Why is this such a bad thing? Let’s face it – two days before the announcement, if someone told you to go to a bank and borrow $400,000 to buy a house, you wouldn’t touch it. Now, first home buyers (generally those at the lower end of the economic spectrum) are going to be falling over themselves to take advantage of the offer.

Put simply, Rudd’s plan is to support the banking system by encouraging people, particularly those who can least afford it, to jump into massive borrowings and personal debt. He’s trying to solve the current economic problems caused by the banks by using a taxpayer-funded carrot to get everyday people to borrow more from them.

But perhaps the most conflicting news came two weeks after Rudd’s announcement to triple the FHBG, when the first of the Big Banks announced that even amidst the ‘economic crisis’ gripping the world, they’d cleared $8 billion in profit. That’s one company with a profit equal to more than one third of the entire nation’s budget surplus.

So wouldn’t it be fair to ask for some of that taxpayer-funded $21,000 back? After all, that $8 billion profit of just one bank is roughly equivalent to 381,000 First Home Buyer Grants, and I just don’t see there being that many first home buyers out there at the moment.

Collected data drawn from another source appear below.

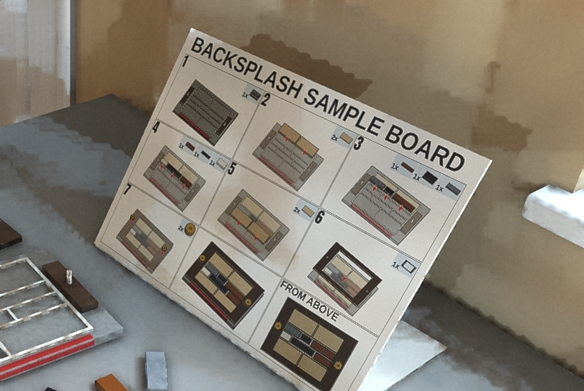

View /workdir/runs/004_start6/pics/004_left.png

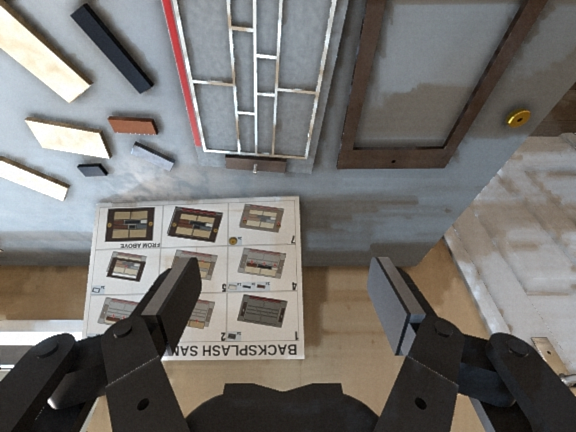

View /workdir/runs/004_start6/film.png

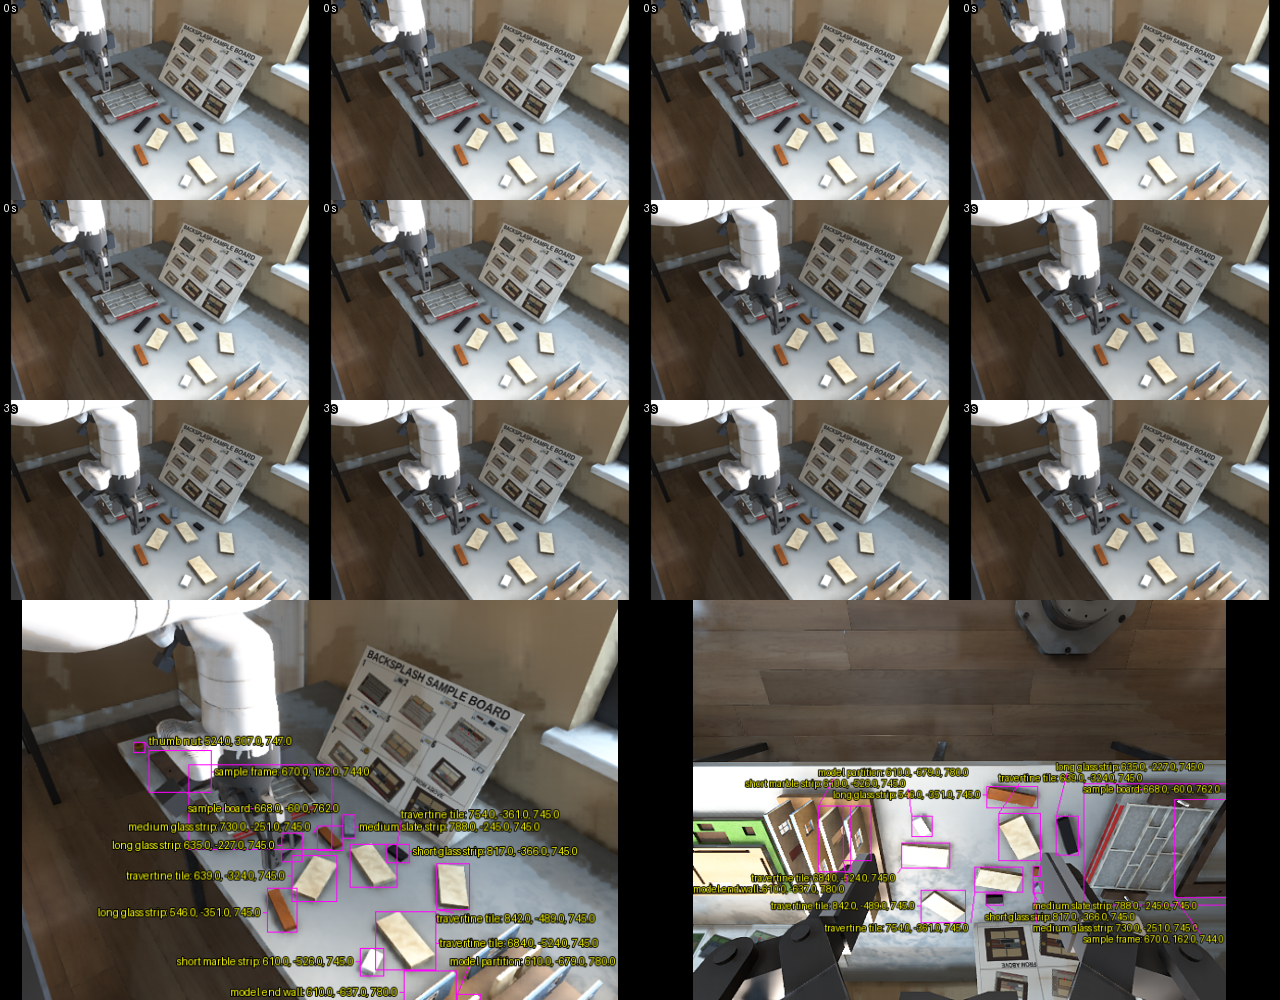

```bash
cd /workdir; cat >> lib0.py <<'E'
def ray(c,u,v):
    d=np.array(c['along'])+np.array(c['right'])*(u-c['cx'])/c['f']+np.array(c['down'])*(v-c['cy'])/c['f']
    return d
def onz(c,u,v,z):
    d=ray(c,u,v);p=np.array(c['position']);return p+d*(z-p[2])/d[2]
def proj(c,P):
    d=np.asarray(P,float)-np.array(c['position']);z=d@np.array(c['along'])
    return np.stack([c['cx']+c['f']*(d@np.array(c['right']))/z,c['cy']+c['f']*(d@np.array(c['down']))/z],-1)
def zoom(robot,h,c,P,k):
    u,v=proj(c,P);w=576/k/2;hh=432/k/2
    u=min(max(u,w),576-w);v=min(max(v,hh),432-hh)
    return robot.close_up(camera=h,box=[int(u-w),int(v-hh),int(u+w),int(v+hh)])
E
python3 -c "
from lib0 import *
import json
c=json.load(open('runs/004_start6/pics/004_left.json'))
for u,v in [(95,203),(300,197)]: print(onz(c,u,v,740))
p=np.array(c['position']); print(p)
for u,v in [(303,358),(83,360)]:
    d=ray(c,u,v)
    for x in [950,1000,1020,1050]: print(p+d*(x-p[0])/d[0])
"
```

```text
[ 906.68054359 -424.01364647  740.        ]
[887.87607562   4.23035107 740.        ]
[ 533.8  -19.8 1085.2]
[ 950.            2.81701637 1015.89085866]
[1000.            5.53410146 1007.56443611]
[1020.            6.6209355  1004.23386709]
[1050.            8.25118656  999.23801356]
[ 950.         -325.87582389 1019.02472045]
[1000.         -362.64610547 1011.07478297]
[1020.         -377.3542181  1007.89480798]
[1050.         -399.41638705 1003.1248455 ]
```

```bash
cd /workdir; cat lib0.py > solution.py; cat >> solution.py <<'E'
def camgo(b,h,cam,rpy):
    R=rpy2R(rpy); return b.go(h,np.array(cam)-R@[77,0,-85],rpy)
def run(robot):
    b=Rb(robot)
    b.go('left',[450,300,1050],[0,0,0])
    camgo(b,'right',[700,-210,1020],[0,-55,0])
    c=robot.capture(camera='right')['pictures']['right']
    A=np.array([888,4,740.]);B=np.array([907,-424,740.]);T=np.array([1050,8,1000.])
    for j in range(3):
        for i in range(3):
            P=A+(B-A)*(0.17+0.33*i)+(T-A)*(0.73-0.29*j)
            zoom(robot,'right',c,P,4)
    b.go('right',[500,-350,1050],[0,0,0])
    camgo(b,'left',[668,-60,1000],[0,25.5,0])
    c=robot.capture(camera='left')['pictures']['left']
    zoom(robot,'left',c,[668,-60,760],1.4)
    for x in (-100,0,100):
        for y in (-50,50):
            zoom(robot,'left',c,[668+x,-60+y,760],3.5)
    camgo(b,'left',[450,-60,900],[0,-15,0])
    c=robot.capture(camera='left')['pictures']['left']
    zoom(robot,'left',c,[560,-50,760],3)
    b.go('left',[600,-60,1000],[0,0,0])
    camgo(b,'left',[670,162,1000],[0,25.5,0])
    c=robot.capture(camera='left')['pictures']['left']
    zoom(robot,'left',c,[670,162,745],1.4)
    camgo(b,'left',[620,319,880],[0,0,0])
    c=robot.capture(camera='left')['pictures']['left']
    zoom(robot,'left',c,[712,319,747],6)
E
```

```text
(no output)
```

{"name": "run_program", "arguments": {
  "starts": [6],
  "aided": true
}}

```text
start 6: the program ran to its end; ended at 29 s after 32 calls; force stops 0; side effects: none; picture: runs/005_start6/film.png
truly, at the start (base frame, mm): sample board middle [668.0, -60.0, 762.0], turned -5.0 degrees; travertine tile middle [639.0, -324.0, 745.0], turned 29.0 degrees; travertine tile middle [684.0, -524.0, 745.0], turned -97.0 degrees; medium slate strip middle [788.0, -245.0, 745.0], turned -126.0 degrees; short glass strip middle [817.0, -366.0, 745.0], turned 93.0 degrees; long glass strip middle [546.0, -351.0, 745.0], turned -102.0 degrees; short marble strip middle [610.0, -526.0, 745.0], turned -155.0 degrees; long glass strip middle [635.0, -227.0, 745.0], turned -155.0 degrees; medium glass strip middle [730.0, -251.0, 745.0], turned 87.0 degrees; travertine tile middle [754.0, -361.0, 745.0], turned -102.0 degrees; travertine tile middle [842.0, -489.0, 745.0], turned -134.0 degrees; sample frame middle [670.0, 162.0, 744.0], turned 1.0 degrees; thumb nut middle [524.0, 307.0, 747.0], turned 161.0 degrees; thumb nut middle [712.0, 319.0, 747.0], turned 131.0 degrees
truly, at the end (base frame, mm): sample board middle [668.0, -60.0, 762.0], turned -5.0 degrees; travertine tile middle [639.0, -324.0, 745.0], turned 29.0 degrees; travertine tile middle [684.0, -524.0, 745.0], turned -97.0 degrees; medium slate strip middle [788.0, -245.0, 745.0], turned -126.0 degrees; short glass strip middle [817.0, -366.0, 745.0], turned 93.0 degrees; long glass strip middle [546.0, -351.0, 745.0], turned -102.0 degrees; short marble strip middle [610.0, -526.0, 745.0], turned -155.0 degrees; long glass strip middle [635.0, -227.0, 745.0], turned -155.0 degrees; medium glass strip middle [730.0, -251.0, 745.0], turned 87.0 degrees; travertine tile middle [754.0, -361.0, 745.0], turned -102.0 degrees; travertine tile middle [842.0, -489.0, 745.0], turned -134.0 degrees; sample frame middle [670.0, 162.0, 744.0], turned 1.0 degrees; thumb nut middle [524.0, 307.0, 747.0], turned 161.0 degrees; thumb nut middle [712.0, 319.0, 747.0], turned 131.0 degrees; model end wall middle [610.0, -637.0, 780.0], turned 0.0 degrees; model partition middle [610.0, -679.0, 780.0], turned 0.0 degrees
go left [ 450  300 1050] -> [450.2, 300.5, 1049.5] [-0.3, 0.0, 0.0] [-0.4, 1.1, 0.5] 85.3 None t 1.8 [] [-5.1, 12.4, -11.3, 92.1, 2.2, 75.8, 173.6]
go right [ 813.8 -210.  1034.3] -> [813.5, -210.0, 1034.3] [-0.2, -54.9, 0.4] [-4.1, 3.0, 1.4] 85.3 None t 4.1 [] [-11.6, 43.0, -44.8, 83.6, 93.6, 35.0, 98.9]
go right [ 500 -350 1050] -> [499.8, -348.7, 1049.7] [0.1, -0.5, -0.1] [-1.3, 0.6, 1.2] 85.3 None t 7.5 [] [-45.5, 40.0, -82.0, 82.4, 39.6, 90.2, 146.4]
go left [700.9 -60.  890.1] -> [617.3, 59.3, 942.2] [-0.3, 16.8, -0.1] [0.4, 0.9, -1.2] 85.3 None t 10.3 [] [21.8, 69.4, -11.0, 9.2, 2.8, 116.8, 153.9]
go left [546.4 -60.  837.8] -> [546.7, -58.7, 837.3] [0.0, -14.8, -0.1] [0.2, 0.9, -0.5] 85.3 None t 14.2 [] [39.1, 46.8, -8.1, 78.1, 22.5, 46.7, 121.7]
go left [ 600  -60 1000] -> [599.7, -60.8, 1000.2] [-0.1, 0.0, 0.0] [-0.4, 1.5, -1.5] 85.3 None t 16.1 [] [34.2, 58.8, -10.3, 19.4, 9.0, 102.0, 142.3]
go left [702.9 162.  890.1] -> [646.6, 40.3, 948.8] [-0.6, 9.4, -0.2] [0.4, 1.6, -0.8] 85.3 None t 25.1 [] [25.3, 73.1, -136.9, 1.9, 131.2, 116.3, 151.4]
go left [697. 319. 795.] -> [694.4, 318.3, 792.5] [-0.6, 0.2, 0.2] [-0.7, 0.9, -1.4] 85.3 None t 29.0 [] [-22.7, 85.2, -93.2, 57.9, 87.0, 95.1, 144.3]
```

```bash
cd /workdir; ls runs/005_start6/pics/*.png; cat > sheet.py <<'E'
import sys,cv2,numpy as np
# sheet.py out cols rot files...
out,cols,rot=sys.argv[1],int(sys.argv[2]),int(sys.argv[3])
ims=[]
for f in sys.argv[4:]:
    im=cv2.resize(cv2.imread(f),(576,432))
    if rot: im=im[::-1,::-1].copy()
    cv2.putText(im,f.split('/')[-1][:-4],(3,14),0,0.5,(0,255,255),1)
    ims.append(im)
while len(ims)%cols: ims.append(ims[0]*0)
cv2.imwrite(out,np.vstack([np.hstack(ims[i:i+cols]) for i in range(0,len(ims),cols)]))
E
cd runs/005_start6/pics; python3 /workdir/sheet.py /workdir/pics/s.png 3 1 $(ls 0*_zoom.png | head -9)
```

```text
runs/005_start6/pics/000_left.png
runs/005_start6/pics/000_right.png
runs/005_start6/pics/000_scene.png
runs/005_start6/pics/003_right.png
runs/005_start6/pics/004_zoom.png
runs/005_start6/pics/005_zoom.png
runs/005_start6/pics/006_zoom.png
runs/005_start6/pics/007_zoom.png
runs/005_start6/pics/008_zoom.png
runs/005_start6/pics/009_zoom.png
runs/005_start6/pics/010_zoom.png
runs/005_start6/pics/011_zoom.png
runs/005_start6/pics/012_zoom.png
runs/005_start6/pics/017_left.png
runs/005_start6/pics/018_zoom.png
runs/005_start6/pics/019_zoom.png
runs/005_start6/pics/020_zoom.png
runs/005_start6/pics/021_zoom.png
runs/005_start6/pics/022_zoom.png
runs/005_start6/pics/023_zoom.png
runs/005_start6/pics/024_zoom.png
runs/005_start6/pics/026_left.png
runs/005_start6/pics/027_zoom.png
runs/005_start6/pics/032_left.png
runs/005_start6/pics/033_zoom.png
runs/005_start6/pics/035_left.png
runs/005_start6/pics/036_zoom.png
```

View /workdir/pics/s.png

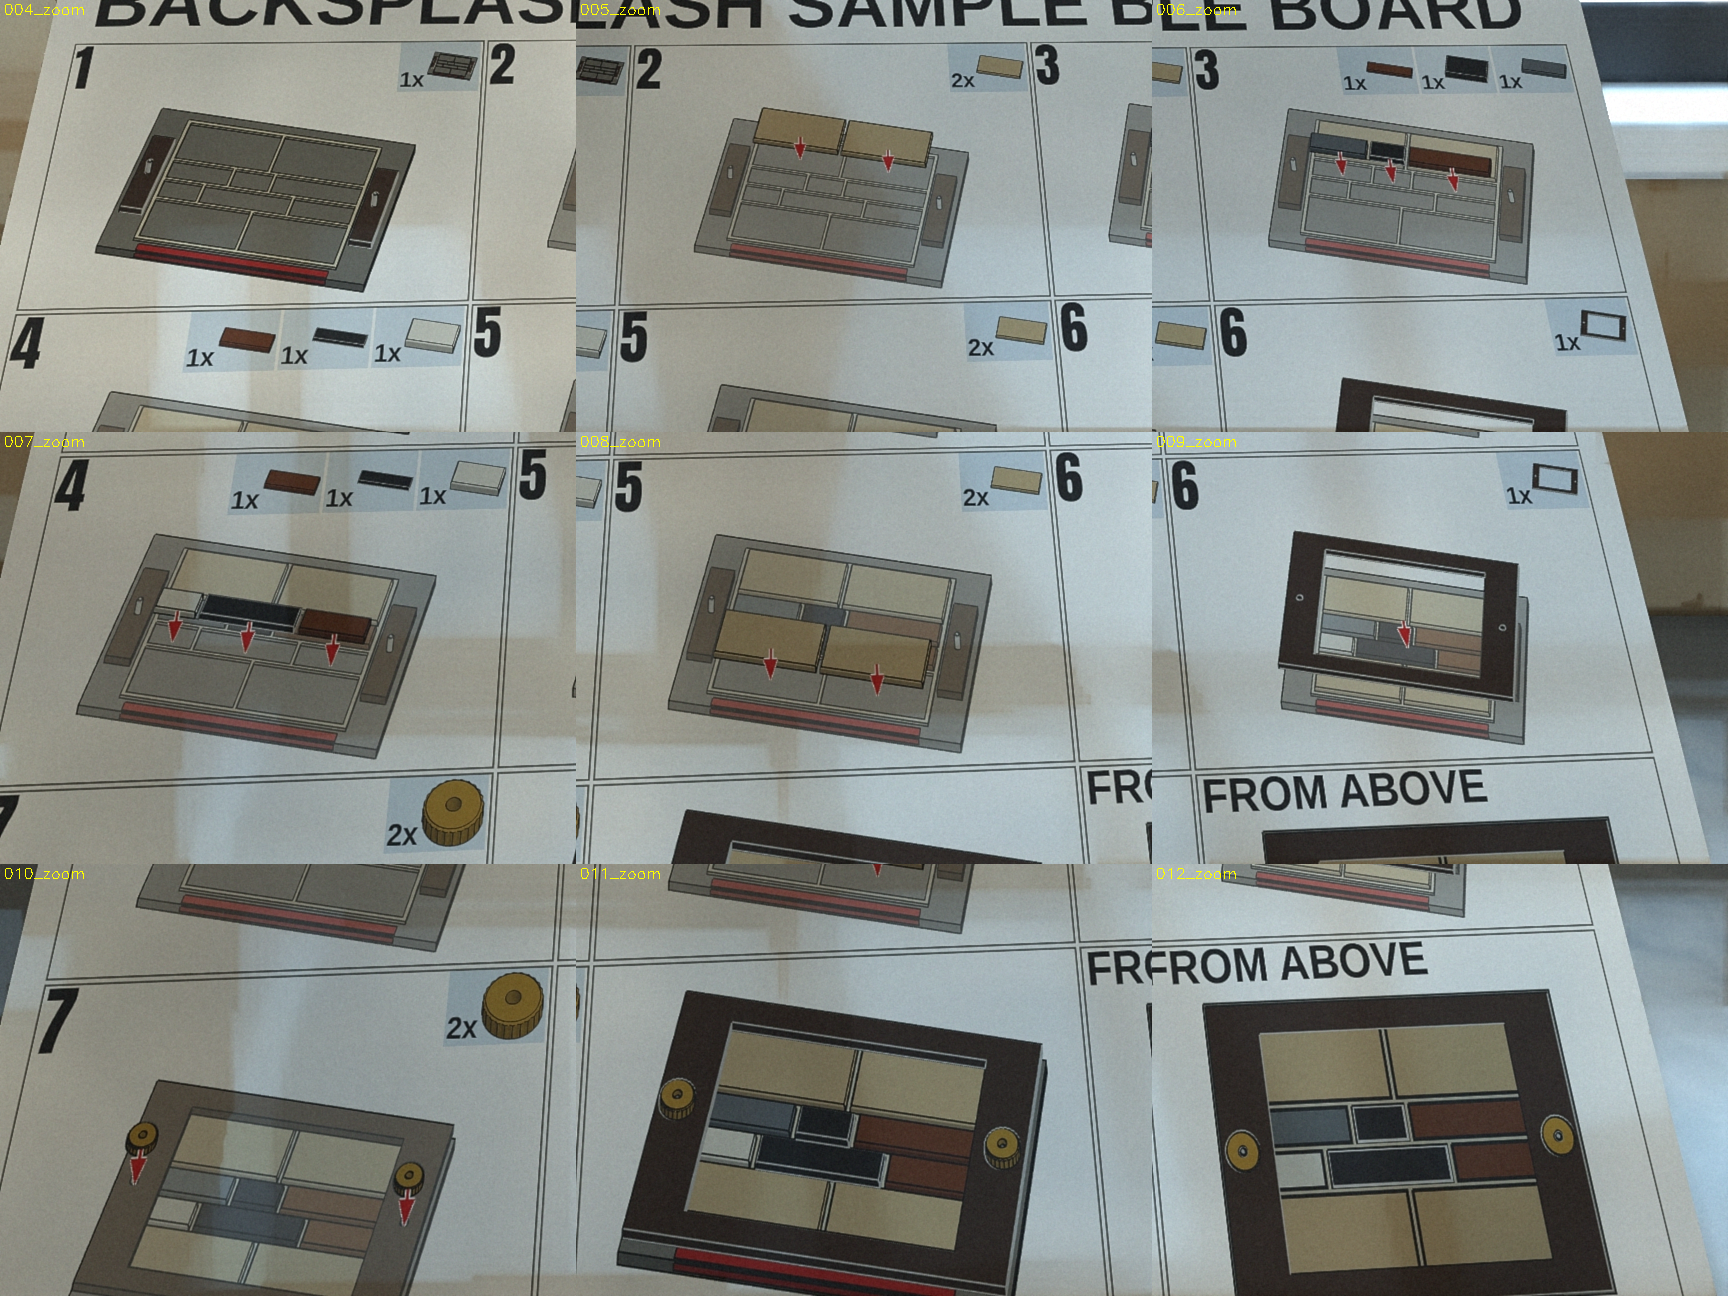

At the end of the day, a mortgage is an exclusive relationship between a home ‘owner’ and a bank. It does not benefit the greater society in any way. The home ‘owner’ gets to borrow a house to live in. The banks get to reap in profit from the repayments (a $400,000 mortgage at 7% over 30 years will reap in nearly $560,000 in interest repayments, on top of the original $400,00 which needs to be repaid – that’s nearly $1 million in total). This is then invested elsewhere, for even further growth.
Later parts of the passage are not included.